Are Mormon teenagers around the world changing their plans?

Just an hour after Pres. Monson announced that Mormon men could start their missions at the age of 18 and Mormon women could start their missions at the age of 19, an 18-year-old young woman from our ward posted on Facebook saying that her entire life plan has changed.

It makes sense. If you are an 18-year-old young woman and you have to wait three years to go on a mission, you probably consider it far enough away that you can go to college and push away planning for your mission. But if the mission is less than a year away, everything changes.

I always found the one-year wait for young men rather awkward. They graduate from college and go to a semester or two of college, and then they go away for two years, and then they come back to the same college? Leaving at 18 seems to make much more sense to me.

The response of some Mormon feminists was very positive, and I was happy to see that.

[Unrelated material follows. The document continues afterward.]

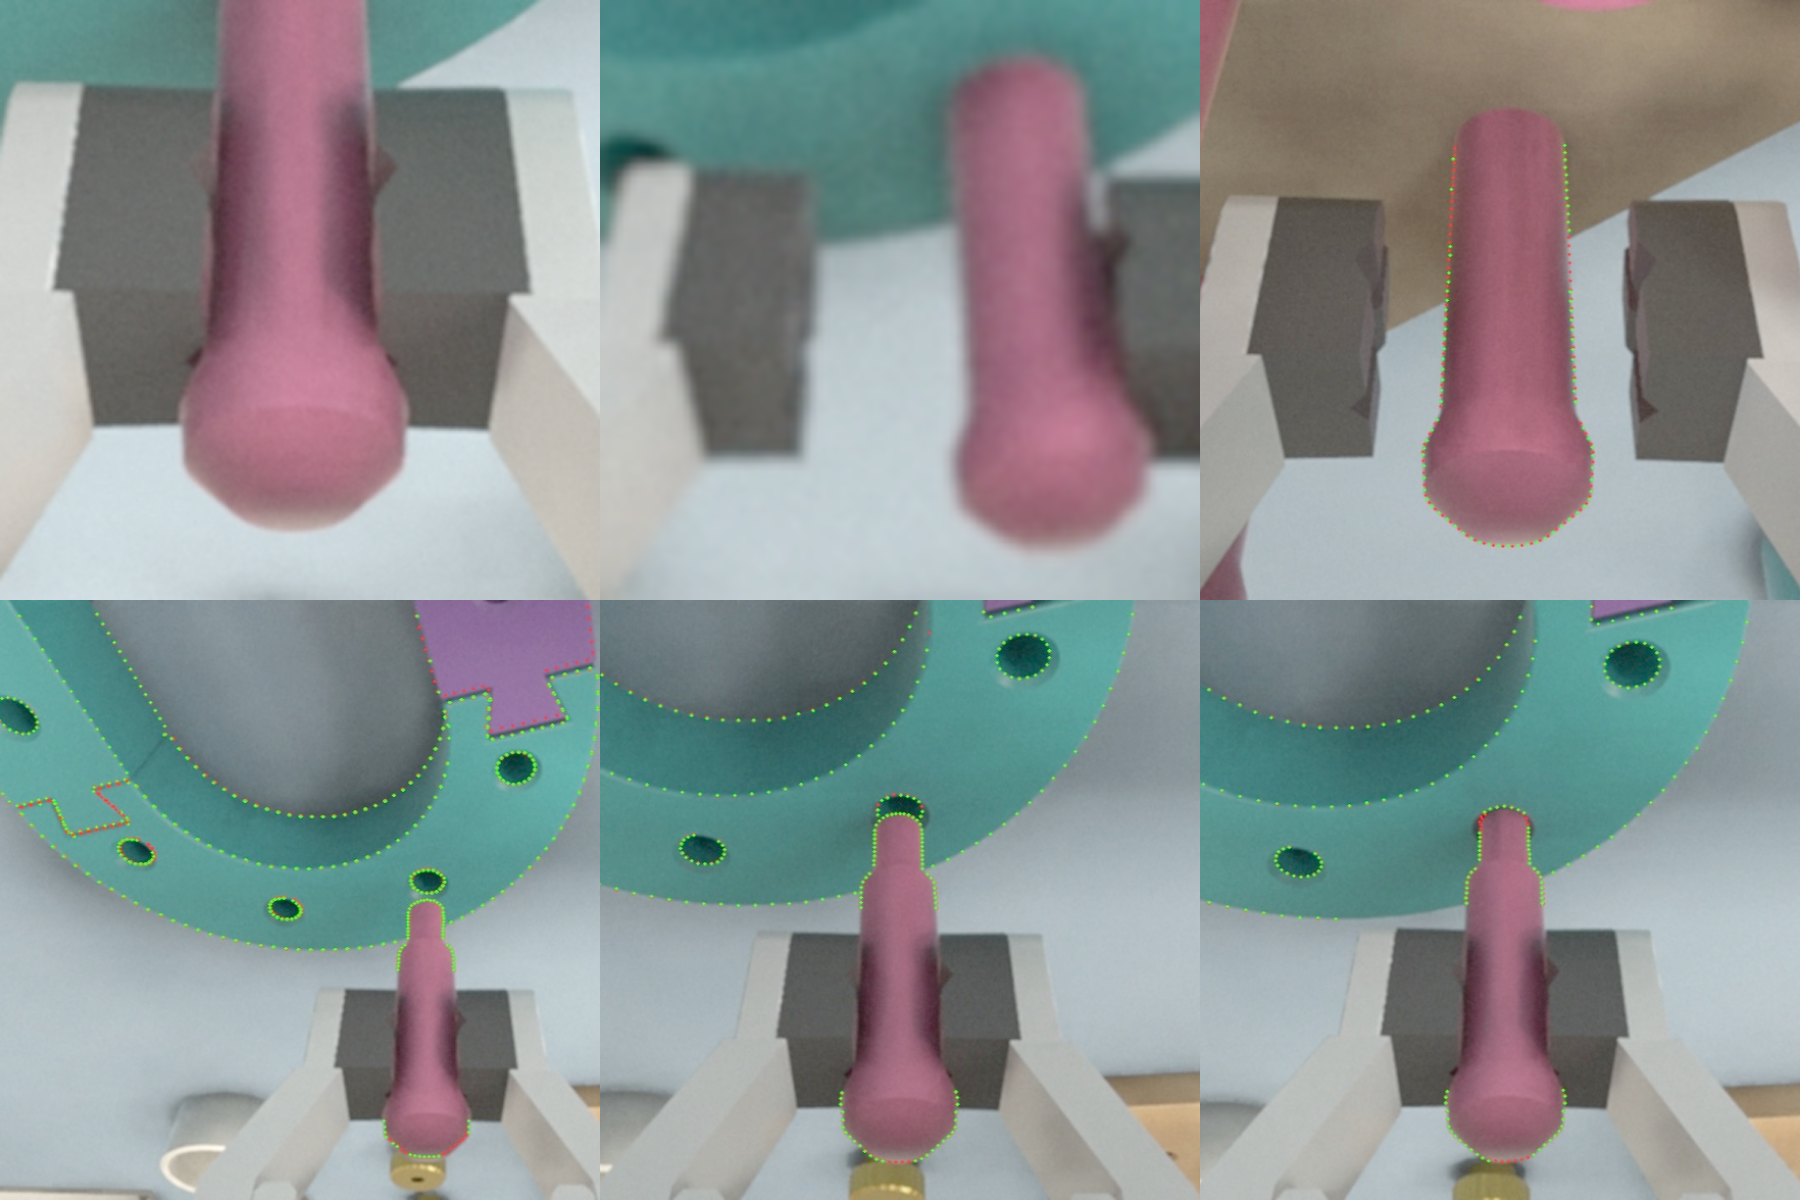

I agree 100 percent with theseresponses:

“I am overjoyed,” LDS writer and religion scholar Joanna Brooks said through tears. “This changes the narrative for young Mormon women in pretty fundamental ways. It uncouples church service from the expectation of marriage and motherhood and teaches young women they should take responsibility for knowing their faith.”

Brooks, author of The Book of Mormon Girl, said she would have gone on a mission at age 19.

“It will change the Young Women’s program for us,” Brooks, who serves in her San Diego LDS Young Women’s Presidency, said in a phone interview. “It says to all of us it’s time to serve shoulder to shoulder.”

Neylan McBaine, founder of the Mormon Women Project, said that the change symbolizes “equal opportunity to gain both cultural and spiritual educations, serve in our external communities, and put those experiences ahead of a rush to marriage.”

All in all, this decision seems a very wise one and very appropriate for the time in which we are living.

What are your reactions? Do you know teens who are changing their plans?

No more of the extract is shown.